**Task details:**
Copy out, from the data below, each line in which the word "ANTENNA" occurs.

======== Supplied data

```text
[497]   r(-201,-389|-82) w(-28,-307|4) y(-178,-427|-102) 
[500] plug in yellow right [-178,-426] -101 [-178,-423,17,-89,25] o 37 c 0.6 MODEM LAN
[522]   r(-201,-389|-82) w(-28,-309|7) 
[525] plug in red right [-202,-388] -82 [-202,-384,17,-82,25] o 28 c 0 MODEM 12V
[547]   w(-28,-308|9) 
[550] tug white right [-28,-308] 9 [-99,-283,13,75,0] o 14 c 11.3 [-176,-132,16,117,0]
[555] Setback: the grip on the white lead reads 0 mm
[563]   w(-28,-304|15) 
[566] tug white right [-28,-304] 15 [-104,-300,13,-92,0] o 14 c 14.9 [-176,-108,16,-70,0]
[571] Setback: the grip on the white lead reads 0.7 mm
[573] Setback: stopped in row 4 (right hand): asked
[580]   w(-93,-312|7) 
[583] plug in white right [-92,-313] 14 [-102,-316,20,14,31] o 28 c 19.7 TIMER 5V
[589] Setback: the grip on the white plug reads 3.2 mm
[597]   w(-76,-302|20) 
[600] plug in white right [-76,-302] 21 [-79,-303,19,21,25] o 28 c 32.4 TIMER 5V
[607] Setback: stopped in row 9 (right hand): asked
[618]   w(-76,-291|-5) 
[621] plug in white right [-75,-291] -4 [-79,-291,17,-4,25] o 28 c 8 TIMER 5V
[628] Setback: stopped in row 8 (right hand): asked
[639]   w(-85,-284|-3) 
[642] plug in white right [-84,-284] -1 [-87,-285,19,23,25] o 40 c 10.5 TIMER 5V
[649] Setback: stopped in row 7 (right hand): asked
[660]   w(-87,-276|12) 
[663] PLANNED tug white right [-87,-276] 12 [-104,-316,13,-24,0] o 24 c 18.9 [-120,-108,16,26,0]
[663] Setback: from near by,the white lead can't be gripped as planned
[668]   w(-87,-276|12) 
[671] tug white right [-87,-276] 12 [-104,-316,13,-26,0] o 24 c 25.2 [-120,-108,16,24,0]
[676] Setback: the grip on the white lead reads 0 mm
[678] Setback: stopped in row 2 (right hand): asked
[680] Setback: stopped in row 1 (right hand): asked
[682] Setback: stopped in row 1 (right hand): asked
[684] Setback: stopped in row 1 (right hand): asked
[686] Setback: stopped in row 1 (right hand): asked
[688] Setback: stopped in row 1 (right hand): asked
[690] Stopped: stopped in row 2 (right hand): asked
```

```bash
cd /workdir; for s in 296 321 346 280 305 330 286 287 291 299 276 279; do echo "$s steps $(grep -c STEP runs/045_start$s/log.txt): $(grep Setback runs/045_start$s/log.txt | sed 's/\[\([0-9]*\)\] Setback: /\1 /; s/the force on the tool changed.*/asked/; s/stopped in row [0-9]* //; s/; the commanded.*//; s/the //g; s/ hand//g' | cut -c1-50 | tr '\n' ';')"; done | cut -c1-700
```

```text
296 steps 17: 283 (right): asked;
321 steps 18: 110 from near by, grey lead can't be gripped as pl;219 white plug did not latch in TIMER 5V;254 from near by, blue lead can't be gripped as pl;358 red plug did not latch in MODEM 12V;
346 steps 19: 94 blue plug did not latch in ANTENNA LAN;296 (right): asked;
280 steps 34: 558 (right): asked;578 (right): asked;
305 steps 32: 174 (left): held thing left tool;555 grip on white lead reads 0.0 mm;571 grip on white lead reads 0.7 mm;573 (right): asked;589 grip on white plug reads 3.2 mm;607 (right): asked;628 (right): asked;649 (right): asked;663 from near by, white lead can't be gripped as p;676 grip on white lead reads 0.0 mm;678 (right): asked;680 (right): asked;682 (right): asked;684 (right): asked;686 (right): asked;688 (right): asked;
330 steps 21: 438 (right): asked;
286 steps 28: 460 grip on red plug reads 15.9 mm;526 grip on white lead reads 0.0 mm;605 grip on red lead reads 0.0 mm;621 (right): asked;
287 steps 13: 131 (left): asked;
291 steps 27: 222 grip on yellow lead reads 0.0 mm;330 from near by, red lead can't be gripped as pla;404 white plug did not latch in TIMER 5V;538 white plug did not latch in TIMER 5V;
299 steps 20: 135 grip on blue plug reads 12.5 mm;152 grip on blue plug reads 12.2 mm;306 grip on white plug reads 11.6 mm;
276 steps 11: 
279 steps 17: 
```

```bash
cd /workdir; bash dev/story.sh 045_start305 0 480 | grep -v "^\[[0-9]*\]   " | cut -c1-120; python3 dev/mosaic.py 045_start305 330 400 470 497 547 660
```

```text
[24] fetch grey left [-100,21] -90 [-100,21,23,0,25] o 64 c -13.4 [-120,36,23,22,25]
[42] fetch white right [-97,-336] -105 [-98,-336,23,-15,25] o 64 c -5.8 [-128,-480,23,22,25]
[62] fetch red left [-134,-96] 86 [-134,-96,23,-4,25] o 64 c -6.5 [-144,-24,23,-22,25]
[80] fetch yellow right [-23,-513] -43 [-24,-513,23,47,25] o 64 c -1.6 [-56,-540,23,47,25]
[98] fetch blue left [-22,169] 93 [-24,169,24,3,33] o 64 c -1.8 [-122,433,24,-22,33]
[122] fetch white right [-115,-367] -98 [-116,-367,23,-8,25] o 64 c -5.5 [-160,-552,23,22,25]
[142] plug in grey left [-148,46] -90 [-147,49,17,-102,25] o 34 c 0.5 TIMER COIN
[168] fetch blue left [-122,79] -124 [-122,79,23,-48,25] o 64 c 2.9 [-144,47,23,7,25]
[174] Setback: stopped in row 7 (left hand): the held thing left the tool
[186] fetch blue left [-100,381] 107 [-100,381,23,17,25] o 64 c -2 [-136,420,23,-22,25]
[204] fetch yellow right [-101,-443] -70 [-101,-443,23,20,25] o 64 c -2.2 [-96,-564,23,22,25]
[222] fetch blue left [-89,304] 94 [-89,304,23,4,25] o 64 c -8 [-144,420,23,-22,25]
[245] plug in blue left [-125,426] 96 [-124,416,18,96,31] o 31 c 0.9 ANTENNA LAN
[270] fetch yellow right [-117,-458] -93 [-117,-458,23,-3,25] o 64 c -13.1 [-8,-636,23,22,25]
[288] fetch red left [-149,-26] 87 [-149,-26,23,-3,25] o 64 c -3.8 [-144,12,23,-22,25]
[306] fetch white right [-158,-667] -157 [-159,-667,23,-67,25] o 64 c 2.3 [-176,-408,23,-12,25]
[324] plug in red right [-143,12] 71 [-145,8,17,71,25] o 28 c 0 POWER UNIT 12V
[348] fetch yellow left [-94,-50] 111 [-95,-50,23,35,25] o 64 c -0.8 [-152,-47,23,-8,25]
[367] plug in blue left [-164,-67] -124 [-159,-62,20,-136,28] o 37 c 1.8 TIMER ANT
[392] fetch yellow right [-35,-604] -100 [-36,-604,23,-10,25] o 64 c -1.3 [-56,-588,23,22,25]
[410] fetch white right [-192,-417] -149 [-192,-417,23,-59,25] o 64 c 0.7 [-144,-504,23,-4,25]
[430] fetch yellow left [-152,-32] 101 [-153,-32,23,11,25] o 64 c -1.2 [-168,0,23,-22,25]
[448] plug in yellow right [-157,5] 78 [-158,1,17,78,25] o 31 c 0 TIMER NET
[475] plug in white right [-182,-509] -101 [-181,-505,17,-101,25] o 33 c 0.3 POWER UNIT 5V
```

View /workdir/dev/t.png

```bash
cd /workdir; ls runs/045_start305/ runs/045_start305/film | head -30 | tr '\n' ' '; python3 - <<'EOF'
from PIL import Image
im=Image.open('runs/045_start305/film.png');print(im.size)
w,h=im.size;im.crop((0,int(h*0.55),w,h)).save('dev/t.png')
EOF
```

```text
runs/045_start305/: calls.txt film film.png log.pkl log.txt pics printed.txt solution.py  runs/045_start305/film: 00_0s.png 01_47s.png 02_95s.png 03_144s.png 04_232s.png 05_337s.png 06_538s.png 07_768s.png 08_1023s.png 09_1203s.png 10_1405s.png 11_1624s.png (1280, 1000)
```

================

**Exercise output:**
346 steps 19: 94 blue plug did not latch in ANTENNA LAN;296 (right): asked;
[245] plug in blue left [-125,426] 96 [-124,416,18,96,31] o 31 c 0.9 ANTENNA LAN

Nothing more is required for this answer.